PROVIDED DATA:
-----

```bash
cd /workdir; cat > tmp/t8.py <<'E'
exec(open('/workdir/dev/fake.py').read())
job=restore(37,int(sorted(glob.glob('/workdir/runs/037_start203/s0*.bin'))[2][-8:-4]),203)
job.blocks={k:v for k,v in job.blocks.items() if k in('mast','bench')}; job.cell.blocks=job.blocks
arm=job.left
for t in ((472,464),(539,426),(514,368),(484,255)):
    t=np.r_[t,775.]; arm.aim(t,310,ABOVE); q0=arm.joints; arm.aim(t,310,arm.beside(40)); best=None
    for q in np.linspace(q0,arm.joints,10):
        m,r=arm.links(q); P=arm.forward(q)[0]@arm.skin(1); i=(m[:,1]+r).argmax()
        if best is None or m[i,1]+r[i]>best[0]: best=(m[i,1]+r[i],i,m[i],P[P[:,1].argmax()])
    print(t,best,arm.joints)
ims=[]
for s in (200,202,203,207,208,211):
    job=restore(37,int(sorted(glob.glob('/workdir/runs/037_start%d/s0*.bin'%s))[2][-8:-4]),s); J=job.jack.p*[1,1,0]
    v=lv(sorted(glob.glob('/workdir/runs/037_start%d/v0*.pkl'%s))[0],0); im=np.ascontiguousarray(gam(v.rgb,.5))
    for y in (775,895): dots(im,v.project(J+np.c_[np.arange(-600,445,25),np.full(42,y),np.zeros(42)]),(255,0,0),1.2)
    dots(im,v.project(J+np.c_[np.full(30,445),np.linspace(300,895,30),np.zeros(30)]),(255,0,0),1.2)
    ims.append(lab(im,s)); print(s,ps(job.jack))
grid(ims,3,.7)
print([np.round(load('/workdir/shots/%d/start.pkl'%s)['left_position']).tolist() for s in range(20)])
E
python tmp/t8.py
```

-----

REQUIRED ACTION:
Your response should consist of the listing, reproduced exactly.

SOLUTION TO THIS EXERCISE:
```bash
cd /workdir; cat > tmp/t8.py <<'E'
exec(open('/workdir/dev/fake.py').read())
job=restore(37,int(sorted(glob.glob('/workdir/runs/037_start203/s0*.bin'))[2][-8:-4]),203)
job.blocks={k:v for k,v in job.blocks.items() if k in('mast','bench')}; job.cell.blocks=job.blocks
arm=job.left
for t in ((472,464),(539,426),(514,368),(484,255)):
    t=np.r_[t,775.]; arm.aim(t,310,ABOVE); q0=arm.joints; arm.aim(t,310,arm.beside(40)); best=None
    for q in np.linspace(q0,arm.joints,10):
        m,r=arm.links(q); P=arm.forward(q)[0]@arm.skin(1); i=(m[:,1]+r).argmax()
        if best is None or m[i,1]+r[i]>best[0]: best=(m[i,1]+r[i],i,m[i],P[P[:,1].argmax()])
    print(t,best,arm.joints)
ims=[]
for s in (200,202,203,207,208,211):
    job=restore(37,int(sorted(glob.glob('/workdir/runs/037_start%d/s0*.bin'%s))[2][-8:-4]),s); J=job.jack.p*[1,1,0]
    v=lv(sorted(glob.glob('/workdir/runs/037_start%d/v0*.pkl'%s))[0],0); im=np.ascontiguousarray(gam(v.rgb,.5))
    for y in (775,895): dots(im,v.project(J+np.c_[np.arange(-600,445,25),np.full(42,y),np.zeros(42)]),(255,0,0),1.2)
    dots(im,v.project(J+np.c_[np.full(30,445),np.linspace(300,895,30),np.zeros(30)]),(255,0,0),1.2)
    ims.append(lab(im,s)); print(s,ps(job.jack))
grid(ims,3,.7)
print([np.round(load('/workdir/shots/%d/start.pkl'%s)['left_position']).tolist() for s in range(20)])
E
python tmp/t8.py
```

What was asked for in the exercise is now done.